The recent suggestion that we attempt to identify areas of mutual interest to scientists and magicians (Attention and awareness in stage magic: turning tricks into research. Nature Rev. Neurosci. 9, 871–879 (2008))1 is welcome. After several previous calls for a general psychology of magic or deception, and many preliminary attempts to provide one2,3,4,5,6,7,8,9, this more focused approach may have real potential. In order to move forward, however, it is important to be clear on what has been said previously.

For example, we need to be more aware that scientific interest in magic is far from new. After all, the suggestion that an article published in 2005 is “...the first study to have correlated the perception of magic with any physiological measurement” (Ref. 1), while perhaps true in the strictest sense, might give the impression that this is a recent area of interest. However, Alfred Binet was studying the perception of magic, and Joseph Jastrow was measuring the physiology of conjurors, back in the 1890s, and psychological interest has continued since2,3,4,5,6,7,8,9,10,11,12,13,14,15,16. Indeed, it is the fact that there has been so little progress despite several attempts to seek some sort of general theory that suggests a more focused approach would be more fruitful.
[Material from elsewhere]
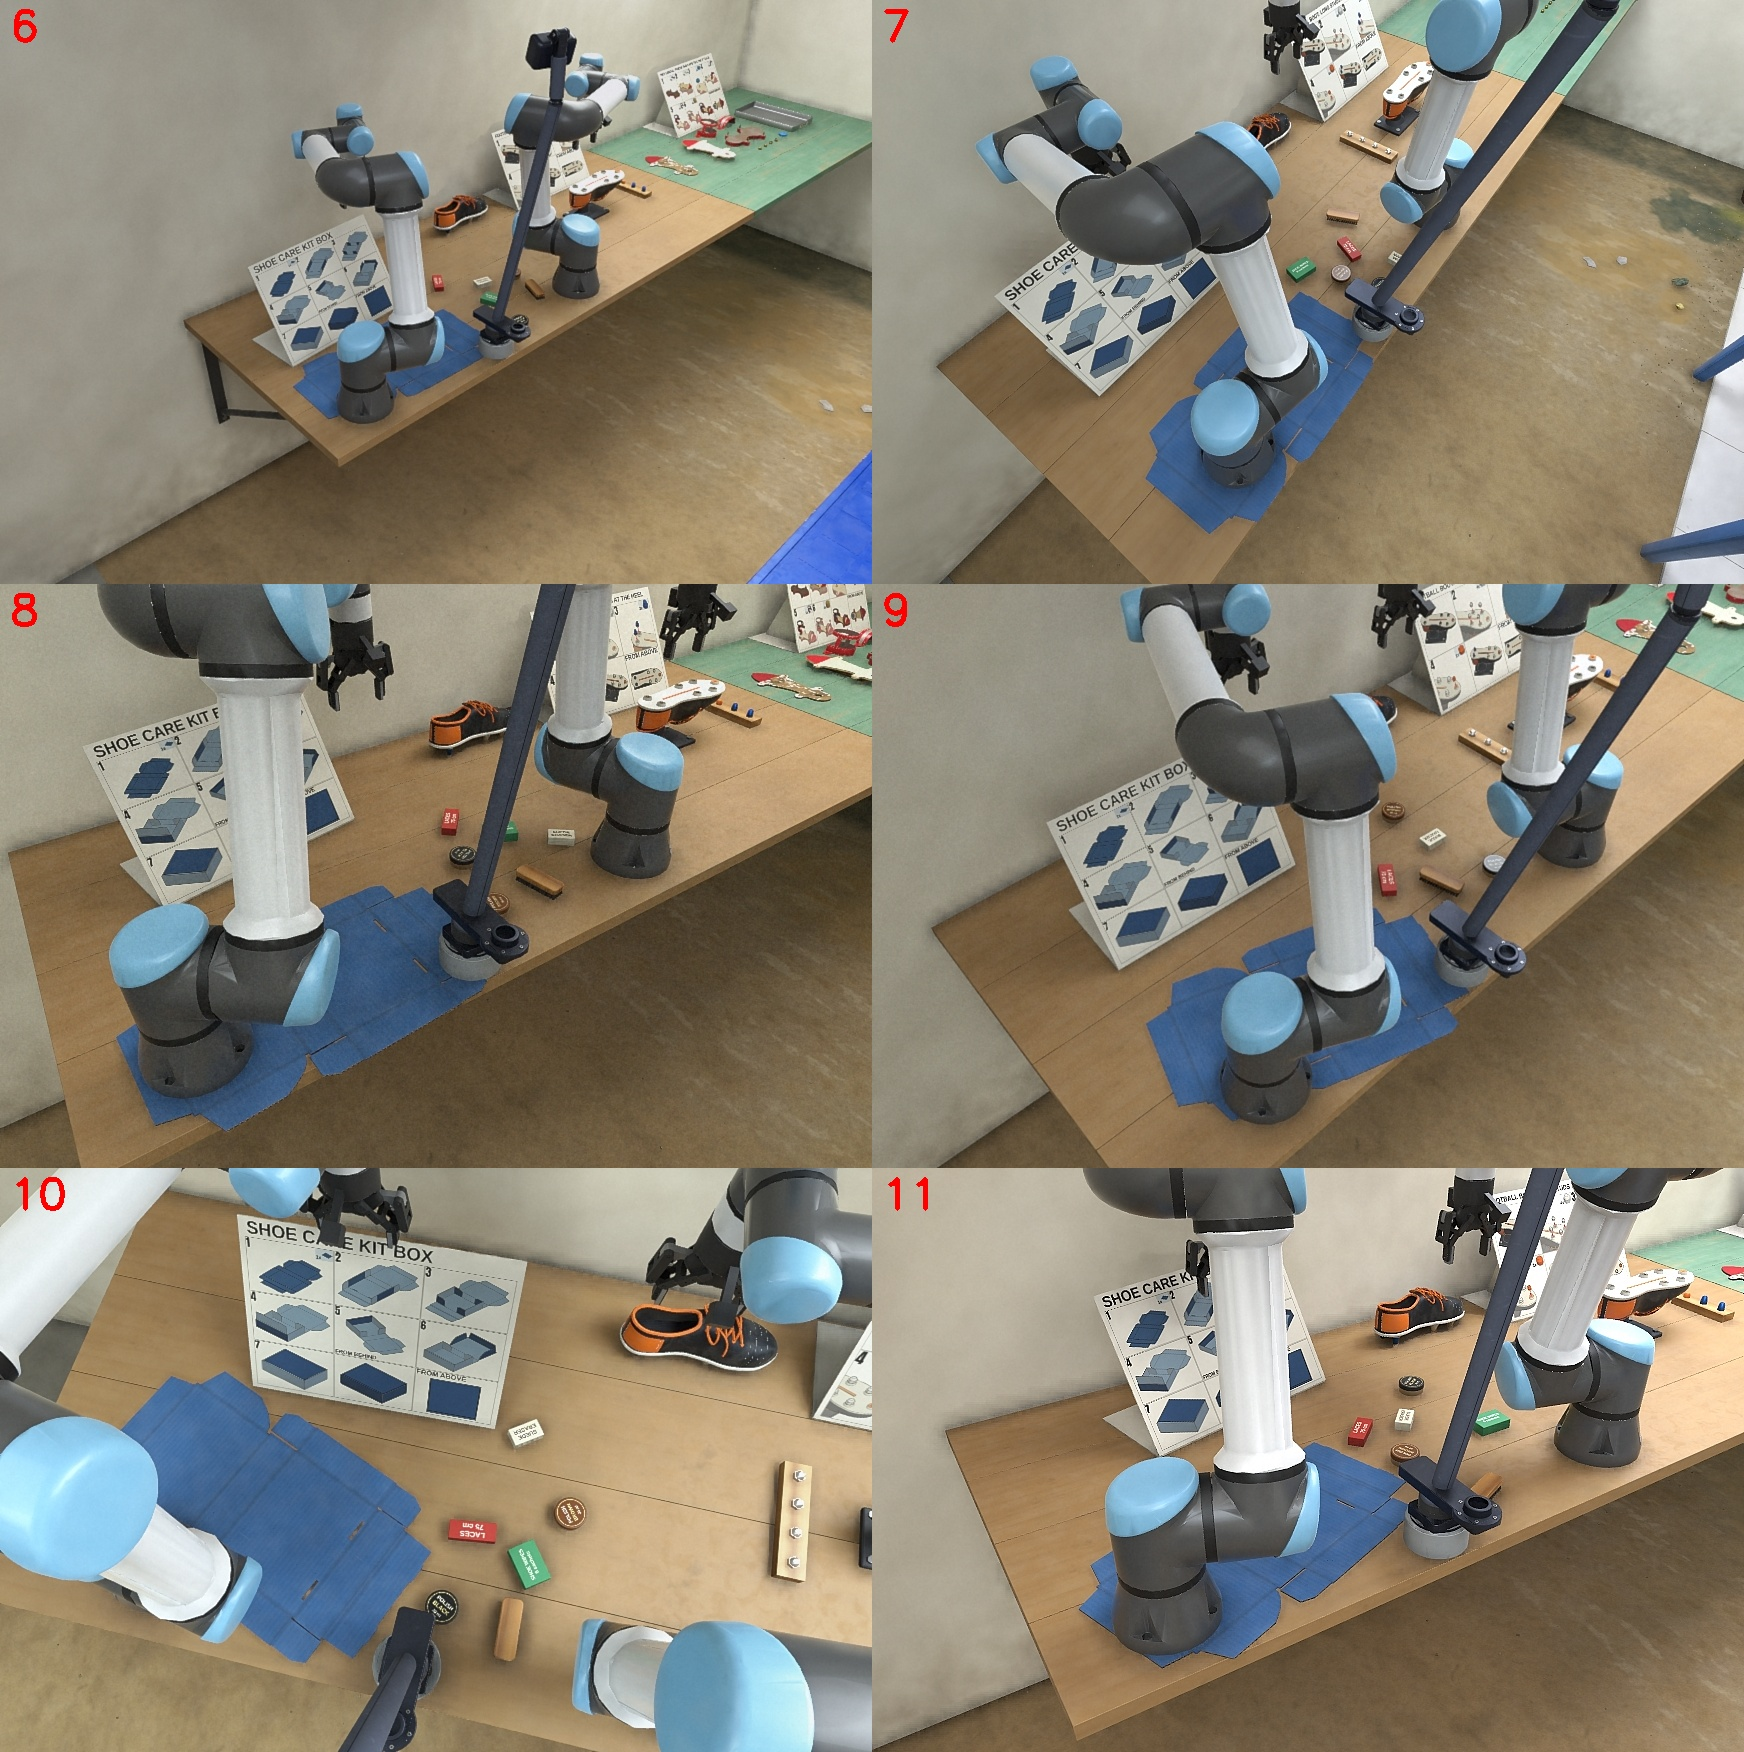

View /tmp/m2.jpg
Similarly, we need to be clear on precisely what is new. For example, the authors provide a comprehensive and systematic list of conjuring effects and their methodological strategies, in which they state that they “...adopt Lamont and Wiseman's classification of conjuring or magic effects into nine categories” (Ref. 1). However, it is not merely the list of nine categories but the full systematic breakdown of methodological strategies that was provided in Lamont and Wiseman8. If we are clear about what has been said before, we can recognise what progress has been made.

This is at least as important when describing past scientific work.

While the authors rightly see change and inattentional blindness as an area of mutual interest to scientists and magicians, they exaggerate the current state of scientific knowledge. They state that dramatic changes in a visual scene will go unnoticed “...even when people are looking right at the changes”, and that, in relation to the well-publicized study of inattentional blindness by Simons and Chabris17, “...observers did not notice the gorilla even when they were looking directly at it.” However, there is currently no strong evidence that observers fail to notice either changes or salient objects in the scene while looking directly at the changes or objects themselves. On the contrary, what the current evidence shows is that observers are not attending to what they do not notice, and that when they are looking at a changing object, they notice the change18.

The scientific study of magic has the potential to provide genuine insight through the development of specific areas of mutual interest via collaboration with experts in conjuring. With a proper awareness of prior work and present knowledge, we can identify those areas in which new insight can be gained.